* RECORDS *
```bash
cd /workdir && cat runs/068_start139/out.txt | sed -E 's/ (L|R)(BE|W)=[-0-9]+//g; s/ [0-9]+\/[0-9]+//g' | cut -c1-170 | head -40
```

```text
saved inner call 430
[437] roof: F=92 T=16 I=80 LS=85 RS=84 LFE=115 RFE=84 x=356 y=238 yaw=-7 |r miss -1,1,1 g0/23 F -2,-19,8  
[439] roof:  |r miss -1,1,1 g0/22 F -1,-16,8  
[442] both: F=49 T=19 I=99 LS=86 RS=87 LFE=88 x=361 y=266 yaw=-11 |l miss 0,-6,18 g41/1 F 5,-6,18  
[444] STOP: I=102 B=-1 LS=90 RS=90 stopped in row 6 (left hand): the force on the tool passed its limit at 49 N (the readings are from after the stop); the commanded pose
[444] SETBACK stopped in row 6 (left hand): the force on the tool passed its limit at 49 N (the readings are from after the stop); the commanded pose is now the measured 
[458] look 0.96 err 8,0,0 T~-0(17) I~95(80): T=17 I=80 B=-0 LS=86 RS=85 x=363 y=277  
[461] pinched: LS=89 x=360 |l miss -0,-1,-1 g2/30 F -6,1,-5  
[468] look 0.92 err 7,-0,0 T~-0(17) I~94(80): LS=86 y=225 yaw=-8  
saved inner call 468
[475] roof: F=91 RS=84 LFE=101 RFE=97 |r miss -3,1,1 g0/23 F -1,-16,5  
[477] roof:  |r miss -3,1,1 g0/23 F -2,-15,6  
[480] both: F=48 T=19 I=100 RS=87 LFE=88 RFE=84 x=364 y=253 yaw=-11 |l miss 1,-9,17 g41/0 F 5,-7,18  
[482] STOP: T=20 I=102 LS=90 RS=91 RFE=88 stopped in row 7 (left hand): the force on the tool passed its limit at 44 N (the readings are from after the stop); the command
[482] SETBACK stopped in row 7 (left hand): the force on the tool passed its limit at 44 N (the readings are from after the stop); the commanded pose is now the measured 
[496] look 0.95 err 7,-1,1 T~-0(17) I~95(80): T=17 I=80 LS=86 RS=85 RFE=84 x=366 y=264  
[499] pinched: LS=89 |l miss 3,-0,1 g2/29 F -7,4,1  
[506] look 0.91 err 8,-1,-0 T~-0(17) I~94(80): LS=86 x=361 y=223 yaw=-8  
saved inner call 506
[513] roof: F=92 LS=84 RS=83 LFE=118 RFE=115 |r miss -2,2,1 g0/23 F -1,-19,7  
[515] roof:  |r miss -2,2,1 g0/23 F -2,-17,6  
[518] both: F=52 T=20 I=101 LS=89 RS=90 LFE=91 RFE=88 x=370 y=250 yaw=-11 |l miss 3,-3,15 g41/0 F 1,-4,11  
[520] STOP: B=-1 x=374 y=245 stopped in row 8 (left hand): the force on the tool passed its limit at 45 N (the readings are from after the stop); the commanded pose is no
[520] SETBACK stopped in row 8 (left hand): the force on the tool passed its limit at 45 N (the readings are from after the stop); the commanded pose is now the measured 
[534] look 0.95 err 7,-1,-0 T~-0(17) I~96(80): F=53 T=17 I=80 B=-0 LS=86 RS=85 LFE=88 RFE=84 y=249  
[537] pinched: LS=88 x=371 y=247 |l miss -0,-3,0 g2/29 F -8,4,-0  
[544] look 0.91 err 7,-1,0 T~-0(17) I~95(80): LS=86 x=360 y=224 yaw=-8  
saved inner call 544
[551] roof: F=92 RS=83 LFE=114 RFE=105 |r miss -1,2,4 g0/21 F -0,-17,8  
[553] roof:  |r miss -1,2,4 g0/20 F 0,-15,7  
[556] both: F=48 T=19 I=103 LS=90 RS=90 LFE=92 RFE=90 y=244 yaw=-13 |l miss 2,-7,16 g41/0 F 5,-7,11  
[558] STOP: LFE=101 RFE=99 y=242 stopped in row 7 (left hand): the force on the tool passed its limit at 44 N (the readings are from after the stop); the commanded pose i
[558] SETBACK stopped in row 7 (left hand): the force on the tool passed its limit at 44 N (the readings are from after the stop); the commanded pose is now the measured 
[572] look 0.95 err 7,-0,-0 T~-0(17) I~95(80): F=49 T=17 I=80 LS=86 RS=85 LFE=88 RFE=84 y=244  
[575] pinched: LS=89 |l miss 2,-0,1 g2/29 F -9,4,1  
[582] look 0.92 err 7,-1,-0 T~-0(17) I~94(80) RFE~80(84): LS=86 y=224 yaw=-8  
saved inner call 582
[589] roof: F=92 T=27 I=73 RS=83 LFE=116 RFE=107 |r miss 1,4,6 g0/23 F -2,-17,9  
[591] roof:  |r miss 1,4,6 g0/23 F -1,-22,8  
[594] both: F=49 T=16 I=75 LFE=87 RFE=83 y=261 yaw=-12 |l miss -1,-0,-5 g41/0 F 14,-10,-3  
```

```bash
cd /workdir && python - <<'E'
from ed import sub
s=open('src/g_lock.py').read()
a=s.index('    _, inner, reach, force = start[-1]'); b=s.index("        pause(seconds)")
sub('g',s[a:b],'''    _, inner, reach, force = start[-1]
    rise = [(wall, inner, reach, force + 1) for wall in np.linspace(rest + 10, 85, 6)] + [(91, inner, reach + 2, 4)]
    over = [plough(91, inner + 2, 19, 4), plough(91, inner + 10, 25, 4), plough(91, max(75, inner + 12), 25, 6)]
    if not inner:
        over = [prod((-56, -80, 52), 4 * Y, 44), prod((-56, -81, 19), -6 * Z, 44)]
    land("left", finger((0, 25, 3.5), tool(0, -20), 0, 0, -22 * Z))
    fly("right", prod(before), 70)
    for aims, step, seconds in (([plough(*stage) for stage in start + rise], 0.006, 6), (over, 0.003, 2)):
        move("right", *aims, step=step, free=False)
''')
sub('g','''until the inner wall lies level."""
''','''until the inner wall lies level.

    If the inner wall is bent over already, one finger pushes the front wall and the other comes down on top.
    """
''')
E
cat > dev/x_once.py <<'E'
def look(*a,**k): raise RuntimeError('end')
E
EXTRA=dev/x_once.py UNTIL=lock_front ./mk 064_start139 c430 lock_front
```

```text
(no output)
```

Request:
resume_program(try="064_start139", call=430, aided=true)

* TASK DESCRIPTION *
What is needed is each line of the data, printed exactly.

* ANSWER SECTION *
```bash
cd /workdir && cat runs/068_start139/out.txt | sed -E 's/ (L|R)(BE|W)=[-0-9]+//g; s/ [0-9]+\/[0-9]+//g' | cut -c1-170 | head -40
```

```text
saved inner call 430
[437] roof: F=92 T=16 I=80 LS=85 RS=84 LFE=115 RFE=84 x=356 y=238 yaw=-7 |r miss -1,1,1 g0/23 F -2,-19,8  
[439] roof:  |r miss -1,1,1 g0/22 F -1,-16,8  
[442] both: F=49 T=19 I=99 LS=86 RS=87 LFE=88 x=361 y=266 yaw=-11 |l miss 0,-6,18 g41/1 F 5,-6,18  
[444] STOP: I=102 B=-1 LS=90 RS=90 stopped in row 6 (left hand): the force on the tool passed its limit at 49 N (the readings are from after the stop); the commanded pose
[444] SETBACK stopped in row 6 (left hand): the force on the tool passed its limit at 49 N (the readings are from after the stop); the commanded pose is now the measured 
[458] look 0.96 err 8,0,0 T~-0(17) I~95(80): T=17 I=80 B=-0 LS=86 RS=85 x=363 y=277  
[461] pinched: LS=89 x=360 |l miss -0,-1,-1 g2/30 F -6,1,-5  
[468] look 0.92 err 7,-0,0 T~-0(17) I~94(80): LS=86 y=225 yaw=-8  
saved inner call 468
[475] roof: F=91 RS=84 LFE=101 RFE=97 |r miss -3,1,1 g0/23 F -1,-16,5  
[477] roof:  |r miss -3,1,1 g0/23 F -2,-15,6  
[480] both: F=48 T=19 I=100 RS=87 LFE=88 RFE=84 x=364 y=253 yaw=-11 |l miss 1,-9,17 g41/0 F 5,-7,18  
[482] STOP: T=20 I=102 LS=90 RS=91 RFE=88 stopped in row 7 (left hand): the force on the tool passed its limit at 44 N (the readings are from after the stop); the command
[482] SETBACK stopped in row 7 (left hand): the force on the tool passed its limit at 44 N (the readings are from after the stop); the commanded pose is now the measured 
[496] look 0.95 err 7,-1,1 T~-0(17) I~95(80): T=17 I=80 LS=86 RS=85 RFE=84 x=366 y=264  
[499] pinched: LS=89 |l miss 3,-0,1 g2/29 F -7,4,1  
[506] look 0.91 err 8,-1,-0 T~-0(17) I~94(80): LS=86 x=361 y=223 yaw=-8  
saved inner call 506
[513] roof: F=92 LS=84 RS=83 LFE=118 RFE=115 |r miss -2,2,1 g0/23 F -1,-19,7  
[515] roof:  |r miss -2,2,1 g0/23 F -2,-17,6  
[518] both: F=52 T=20 I=101 LS=89 RS=90 LFE=91 RFE=88 x=370 y=250 yaw=-11 |l miss 3,-3,15 g41/0 F 1,-4,11  
[520] STOP: B=-1 x=374 y=245 stopped in row 8 (left hand): the force on the tool passed its limit at 45 N (the readings are from after the stop); the commanded pose is no
[520] SETBACK stopped in row 8 (left hand): the force on the tool passed its limit at 45 N (the readings are from after the stop); the commanded pose is now the measured 
[534] look 0.95 err 7,-1,-0 T~-0(17) I~96(80): F=53 T=17 I=80 B=-0 LS=86 RS=85 LFE=88 RFE=84 y=249  
[537] pinched: LS=88 x=371 y=247 |l miss -0,-3,0 g2/29 F -8,4,-0  
[544] look 0.91 err 7,-1,0 T~-0(17) I~95(80): LS=86 x=360 y=224 yaw=-8  
saved inner call 544
[551] roof: F=92 RS=83 LFE=114 RFE=105 |r miss -1,2,4 g0/21 F -0,-17,8  
[553] roof:  |r miss -1,2,4 g0/20 F 0,-15,7  
[556] both: F=48 T=19 I=103 LS=90 RS=90 LFE=92 RFE=90 y=244 yaw=-13 |l miss 2,-7,16 g41/0 F 5,-7,11  
[558] STOP: LFE=101 RFE=99 y=242 stopped in row 7 (left hand): the force on the tool passed its limit at 44 N (the readings are from after the stop); the commanded pose i
[558] SETBACK stopped in row 7 (left hand): the force on the tool passed its limit at 44 N (the readings are from after the stop); the commanded pose is now the measured 
[572] look 0.95 err 7,-0,-0 T~-0(17) I~95(80): F=49 T=17 I=80 LS=86 RS=85 LFE=88 RFE=84 y=244  
[575] pinched: LS=89 |l miss 2,-0,1 g2/29 F -9,4,1  
[582] look 0.92 err 7,-1,-0 T~-0(17) I~94(80) RFE~80(84): LS=86 y=224 yaw=-8  
saved inner call 582
[589] roof: F=92 T=27 I=73 RS=83 LFE=116 RFE=107 |r miss 1,4,6 g0/23 F -2,-17,9  
[591] roof:  |r miss 1,4,6 g0/23 F -1,-22,8  
[594] both: F=49 T=16 I=75 LFE=87 RFE=83 y=261 yaw=-12 |l miss -1,-0,-5 g41/0 F 14,-10,-3  
```

```bash
cd /workdir && python - <<'E'
from ed import sub
s=open('src/g_lock.py').read()
a=s.index('    _, inner, reach, force = start[-1]'); b=s.index("        pause(seconds)")
sub('g',s[a:b],'''    _, inner, reach, force = start[-1]
    rise = [(wall, inner, reach, force + 1) for wall in np.linspace(rest + 10, 85, 6)] + [(91, inner, reach + 2, 4)]
    over = [plough(91, inner + 2, 19, 4), plough(91, inner + 10, 25, 4), plough(91, max(75, inner + 12), 25, 6)]
    if not inner:
        over = [prod((-56, -80, 52), 4 * Y, 44), prod((-56, -81, 19), -6 * Z, 44)]
    land("left", finger((0, 25, 3.5), tool(0, -20), 0, 0, -22 * Z))
    fly("right", prod(before), 70)
    for aims, step, seconds in (([plough(*stage) for stage in start + rise], 0.006, 6), (over, 0.003, 2)):
        move("right", *aims, step=step, free=False)
''')
sub('g','''until the inner wall lies level."""
''','''until the inner wall lies level.

    If the inner wall is bent over already, one finger pushes the front wall and the other comes down on top.
    """
''')
E
cat > dev/x_once.py <<'E'
def look(*a,**k): raise RuntimeError('end')
E
EXTRA=dev/x_once.py UNTIL=lock_front ./mk 064_start139 c430 lock_front
```

```text
(no output)
```

Request:
resume_program(try="064_start139", call=430, aided=true)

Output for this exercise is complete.